There are a number of known culprits that tend to more easily muck up this household device. There’s the obvious non-food stuff like bottle caps, small toys (from unknowing kids), the occasional small utensil that can find its way into the drain without your knowing, etc. But there are a handful of food-related saboteurs that may not be so obvious. All the below items should remain out of your disposal to the best of your ability (that is, if small amounts of these things slip in, it’s not a huge deal, but don’t make it a habit): 

  • Bones/seafood shells (from steaks, chicken, turkey, lobster, oysters, etc.) 
  • Coffee grounds (they condense into a thick, gooey mess) 
  • Oatmeal, pasta, rice — anything that expands in water (small amounts are okay, but don’t put entire dishes of the stuff through the disposal)
  • Nuts (how do you think peanut butter is made?) 
  • Onion skins (can avoid the blades and end up in your plumbing in their entirety)
  • Egg shells (more about the thin membrane inside the shells, which can do the same thing as the onion skins above)
  • Fibrous vegetables (celery, pumpkin, squash, etc.) 
  • Potato peels (see onion skins and egg shells above) 
  • Fruit pits/peels 
  • Paint (can adhere to your disposal/piping, eventually causing hard-to-remedy buildups)

Should any of the above items manage to clog up your disposal, put on your DIY hat, and proceed to the below steps to get things fixed up in a jiffy. 

How to Unclog Your Garbage Disposal

IMPORTANT — Before You Begin DIY-ing

While fixing and removing an obstruction is fairly straightforward, there are a few safety steps and common rules you want to follow to avoid an embarrassing call to the plumber, or a terrifying trip to the ER.

  • Shut off the power! If you’re like me, you get flashbacks to Final Destination 2 any time you have to work with the disposal. Either unplug it, or if you can’t do that, switch off the circuit breaker providing electricity to the disposal. Far better to be safe than sorry!
  • Don’t try to remove the disposal from your sink. While it may have to be removed if it’s a serious clog, don’t take it apart unless you absolutely have to. You risk damaging the waterproof seal between the drain and the actual machine. Plus, when you’re working in a confined space, removing it is a whole lot easier than putting it back together.
  • Shut off the water supply if you’re going to have to remove any pipes. You don’t want to accidentally make things worse by unintentionally stopping for a drink of water midway through repairs. Make sure there’s no risk of soaking your kitchen.

What You’ll Need

  • Rubber or latex gloves (it’s gonna get gross)
  • Garbage bag for dirty or removed items
  • Plastic tub to catch any water that may drain out
  • Wire brush or pipe cleaner
  • Disposal jam or ¼” Allen wrench
  • Screwdriver

Step 1: Go in From the Top

After you’ve taken the precaution of cutting the power, put on some gloves and carefully use your fingers to feel around in the disposal. If you’ve been hearing a grinding sound when you turn it on, something large may be obstructing the blades (like a whiskey stone from the adult beverage you enjoyed the night before), and fixing the problem may be as simple as pulling it out.

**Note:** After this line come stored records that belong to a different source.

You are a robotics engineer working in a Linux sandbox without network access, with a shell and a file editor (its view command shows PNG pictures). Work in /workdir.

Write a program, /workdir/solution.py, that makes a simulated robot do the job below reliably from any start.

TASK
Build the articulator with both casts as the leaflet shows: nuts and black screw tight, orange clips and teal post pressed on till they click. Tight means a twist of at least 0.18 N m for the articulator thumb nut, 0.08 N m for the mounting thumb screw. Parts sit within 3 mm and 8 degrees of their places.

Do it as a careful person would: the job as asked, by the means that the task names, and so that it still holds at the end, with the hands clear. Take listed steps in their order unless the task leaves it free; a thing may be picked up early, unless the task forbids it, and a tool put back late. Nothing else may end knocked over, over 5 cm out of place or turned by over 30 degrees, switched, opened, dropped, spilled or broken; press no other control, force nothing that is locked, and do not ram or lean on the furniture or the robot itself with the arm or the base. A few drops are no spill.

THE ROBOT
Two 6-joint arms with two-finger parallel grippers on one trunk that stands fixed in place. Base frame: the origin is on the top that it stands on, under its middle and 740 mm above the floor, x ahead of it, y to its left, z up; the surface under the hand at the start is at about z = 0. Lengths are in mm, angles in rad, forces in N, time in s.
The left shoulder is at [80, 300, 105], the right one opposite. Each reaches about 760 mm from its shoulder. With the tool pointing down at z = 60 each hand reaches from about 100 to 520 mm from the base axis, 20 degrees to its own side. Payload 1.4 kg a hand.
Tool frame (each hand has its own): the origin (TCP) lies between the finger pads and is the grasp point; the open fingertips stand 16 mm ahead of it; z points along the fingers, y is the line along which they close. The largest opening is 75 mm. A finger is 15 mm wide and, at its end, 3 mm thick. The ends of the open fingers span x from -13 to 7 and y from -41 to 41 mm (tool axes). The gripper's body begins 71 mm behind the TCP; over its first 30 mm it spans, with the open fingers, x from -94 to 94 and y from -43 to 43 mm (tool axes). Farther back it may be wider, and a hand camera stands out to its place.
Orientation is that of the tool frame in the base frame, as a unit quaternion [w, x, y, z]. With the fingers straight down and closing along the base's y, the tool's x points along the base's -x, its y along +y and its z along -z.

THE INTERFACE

If you’re still getting just an electric hum, it may be something smaller in between the blades or deeper down the drain. Proceed to the next step. 

Step 2: Attack From Below!

Manual crank.

The easiest way to remove an obstruction is to manually operate the disposal. At the very bottom of the machine is a small, hexagonal indention. Using a universal jam wrench (or an Allen wrench to save a few dollars), turn the blades back and forth, maybe even doing a few full rotations of the blades.

Operating the manual crank.

If there’s an obstruction, you’ll likely be able to hear it as you turn the blades. A few rotations tend to loosen whatever is blocking the motor, and you can then reach back into the sink and pull it out. In my case, it was a half dozen aquarium rocks my well-meaning daughter had rinsed out of Scuba Steve’s tank.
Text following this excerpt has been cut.